Cher Luc, comme tu es proche de moi ! Moi aussi, je n'ai jamais vu Jésus en chair et en os ! Parfois il m’arrive de penser que si j’avais eu la chance de vivre en son temps, de le rencontrer sur ma route, de vivre à ses côtés, de l’écouter, d’être témoin de ses miracles, de ressentir la fascination et le charme qui se dégageaient de sa personne…, eh bien, moi aussi j’aurais pu devenir son plus grand ami, un admirateur enthousiaste. Je me serais mis en quatre pour le seconder et l’aider à réaliser ses projets humanitaires de compassion, d’aide aux pauvres, de fraternité et d’amour universels. Je serais devenu un de ses disciples les plus fidèles et les plus engagés. Je serais devenu un chrétien authentique, à cent pour cent !

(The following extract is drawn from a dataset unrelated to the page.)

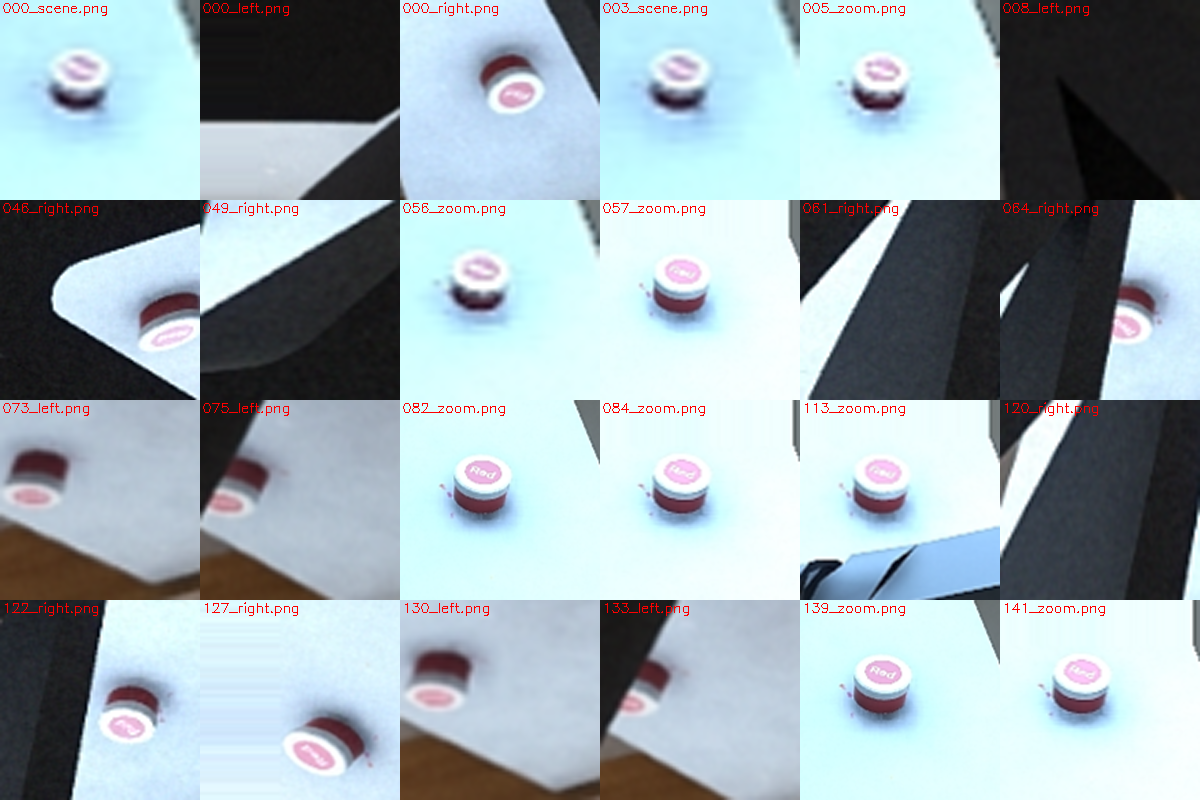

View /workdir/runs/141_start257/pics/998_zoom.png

Et voilà que Luc aujourd’hui me dit que, lui non plus, n’a jamais vu ni connu le Nazaréen et que pourtant il a été totalement conquis par lui et qu’il a changé sa vie pour toujours ! Et voilà alors Luc de nous assurer que notre amour de disciples peut maintenant trouver dans son évangile tout ce qu’il lui faut pour satisfaire son envie de proximité et de connaissances. Il faut seulement prendre la peine de le lire, de s’en approprier, de s’en imprégner, de permettre à nouveau à l’Esprit de Jésus, contenu dans son évangile, de nous toucher et d’atteindre les profondeurs et la sensibilité de notre cœur.

Nous, les chrétiens modernes, qui vivons dans un monde qui souvent nous aliène et nous disperse ; qui savons si peu de choses sur un Jésus, que pourtant nous admirons et aimons … Quand et où notre amour pour lui trouvera-t-il l’opportunité de satisfaire son désir d’en connaître et d’en savoir davantage sur son compte ?

Pour nous qui habitons actuellement dans ce quartier de NDG, n’est-ce pas ici, dans cette église, que chaque dimanche nous avons la chance de rencontrer le Maître de Nazareth, d’écouter, de creuser et d’assimiler sa parole et d’en apprendre toujours en peu plus sur sa personne et sur l’esprit qui l’anime ? Cet esprit qui n'en finit pas de faire tressaillir et de séduire notre cœur de disciples, de nourrir notre attachement à lui et de donner tellement plus de souffle et de hauteur à notre existence ?
Chers amis, en cette Eucharistie qui nous rassemble au non de Jésus, remercions l’évangéliste Luc de nous rappeler tout cela.